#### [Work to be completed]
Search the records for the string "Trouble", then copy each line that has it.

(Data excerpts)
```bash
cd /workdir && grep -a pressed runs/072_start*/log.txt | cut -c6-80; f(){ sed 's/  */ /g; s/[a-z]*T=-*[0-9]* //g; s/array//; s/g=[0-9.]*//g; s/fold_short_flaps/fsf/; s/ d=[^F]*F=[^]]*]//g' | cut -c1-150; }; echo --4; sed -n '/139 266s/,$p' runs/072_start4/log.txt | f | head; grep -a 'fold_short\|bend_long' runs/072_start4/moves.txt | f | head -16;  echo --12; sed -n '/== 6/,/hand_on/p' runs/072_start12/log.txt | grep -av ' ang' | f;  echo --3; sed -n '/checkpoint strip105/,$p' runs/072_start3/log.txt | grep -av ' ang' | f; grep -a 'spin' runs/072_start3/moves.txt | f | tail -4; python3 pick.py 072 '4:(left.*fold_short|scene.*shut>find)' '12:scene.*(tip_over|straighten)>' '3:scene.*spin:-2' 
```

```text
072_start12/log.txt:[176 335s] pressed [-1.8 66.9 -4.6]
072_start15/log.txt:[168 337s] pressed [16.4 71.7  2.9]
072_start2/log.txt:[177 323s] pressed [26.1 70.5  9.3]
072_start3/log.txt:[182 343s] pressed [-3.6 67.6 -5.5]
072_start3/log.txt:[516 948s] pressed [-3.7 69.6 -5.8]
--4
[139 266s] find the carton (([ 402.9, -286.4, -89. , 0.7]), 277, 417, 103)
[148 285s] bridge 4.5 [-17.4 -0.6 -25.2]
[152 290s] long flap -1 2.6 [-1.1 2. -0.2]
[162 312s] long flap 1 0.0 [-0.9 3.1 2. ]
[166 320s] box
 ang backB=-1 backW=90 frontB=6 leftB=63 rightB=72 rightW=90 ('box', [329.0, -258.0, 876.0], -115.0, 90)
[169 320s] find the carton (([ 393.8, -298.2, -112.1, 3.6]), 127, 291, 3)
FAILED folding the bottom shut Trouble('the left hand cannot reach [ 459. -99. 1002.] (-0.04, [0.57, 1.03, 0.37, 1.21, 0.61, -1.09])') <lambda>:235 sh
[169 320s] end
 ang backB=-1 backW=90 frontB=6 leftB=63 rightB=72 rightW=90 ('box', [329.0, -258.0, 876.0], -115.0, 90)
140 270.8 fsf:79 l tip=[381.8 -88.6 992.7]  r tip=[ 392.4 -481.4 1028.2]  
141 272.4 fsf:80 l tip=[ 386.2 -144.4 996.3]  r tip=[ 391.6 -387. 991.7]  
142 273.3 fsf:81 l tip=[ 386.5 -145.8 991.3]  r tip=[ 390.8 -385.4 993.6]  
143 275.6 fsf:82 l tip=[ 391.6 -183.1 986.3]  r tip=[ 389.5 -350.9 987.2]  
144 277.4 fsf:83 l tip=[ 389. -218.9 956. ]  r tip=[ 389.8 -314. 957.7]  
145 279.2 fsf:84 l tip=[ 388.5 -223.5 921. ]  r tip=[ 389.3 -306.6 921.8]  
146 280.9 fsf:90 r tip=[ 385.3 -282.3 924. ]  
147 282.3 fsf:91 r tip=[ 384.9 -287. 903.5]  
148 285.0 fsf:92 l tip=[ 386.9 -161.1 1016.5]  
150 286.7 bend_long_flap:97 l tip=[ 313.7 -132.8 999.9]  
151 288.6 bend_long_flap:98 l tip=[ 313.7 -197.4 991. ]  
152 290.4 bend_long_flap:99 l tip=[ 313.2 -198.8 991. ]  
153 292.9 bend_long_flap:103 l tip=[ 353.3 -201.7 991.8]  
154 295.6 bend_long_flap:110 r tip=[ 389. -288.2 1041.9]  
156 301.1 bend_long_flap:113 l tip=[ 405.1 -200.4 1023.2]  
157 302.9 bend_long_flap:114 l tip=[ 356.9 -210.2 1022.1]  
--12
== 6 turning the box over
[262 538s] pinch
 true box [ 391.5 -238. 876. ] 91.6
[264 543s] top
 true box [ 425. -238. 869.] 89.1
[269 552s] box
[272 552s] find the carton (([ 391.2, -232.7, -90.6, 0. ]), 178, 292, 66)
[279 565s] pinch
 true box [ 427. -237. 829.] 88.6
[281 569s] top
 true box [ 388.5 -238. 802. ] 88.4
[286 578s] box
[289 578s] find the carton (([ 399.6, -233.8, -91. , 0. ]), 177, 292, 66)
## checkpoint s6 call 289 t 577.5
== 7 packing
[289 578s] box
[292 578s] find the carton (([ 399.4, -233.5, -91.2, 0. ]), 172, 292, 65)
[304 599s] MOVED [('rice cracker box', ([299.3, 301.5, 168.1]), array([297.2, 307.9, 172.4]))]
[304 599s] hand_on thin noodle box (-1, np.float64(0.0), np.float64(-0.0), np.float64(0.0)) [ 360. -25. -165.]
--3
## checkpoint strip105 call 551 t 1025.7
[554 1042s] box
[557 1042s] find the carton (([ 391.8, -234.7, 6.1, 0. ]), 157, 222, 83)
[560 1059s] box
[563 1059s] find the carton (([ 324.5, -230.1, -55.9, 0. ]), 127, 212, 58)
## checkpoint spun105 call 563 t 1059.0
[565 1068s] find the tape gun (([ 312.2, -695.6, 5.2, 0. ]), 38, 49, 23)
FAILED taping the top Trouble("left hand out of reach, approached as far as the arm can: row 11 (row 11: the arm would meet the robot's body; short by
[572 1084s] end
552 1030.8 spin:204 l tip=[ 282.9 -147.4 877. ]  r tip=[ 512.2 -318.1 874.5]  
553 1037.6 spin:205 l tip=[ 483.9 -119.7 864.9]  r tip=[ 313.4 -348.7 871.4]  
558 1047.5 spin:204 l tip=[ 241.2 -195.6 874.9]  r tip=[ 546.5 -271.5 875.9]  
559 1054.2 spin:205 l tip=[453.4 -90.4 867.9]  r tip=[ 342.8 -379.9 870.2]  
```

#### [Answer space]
FAILED folding the bottom shut Trouble('the left hand cannot reach [ 459. -99. 1002.] (-0.04, [0.57, 1.03, 0.37, 1.21, 0.61, -1.09])') <lambda>:235 sh
FAILED taping the top Trouble("left hand out of reach, approached as far as the arm can: row 11 (row 11: the arm would meet the robot's body; short by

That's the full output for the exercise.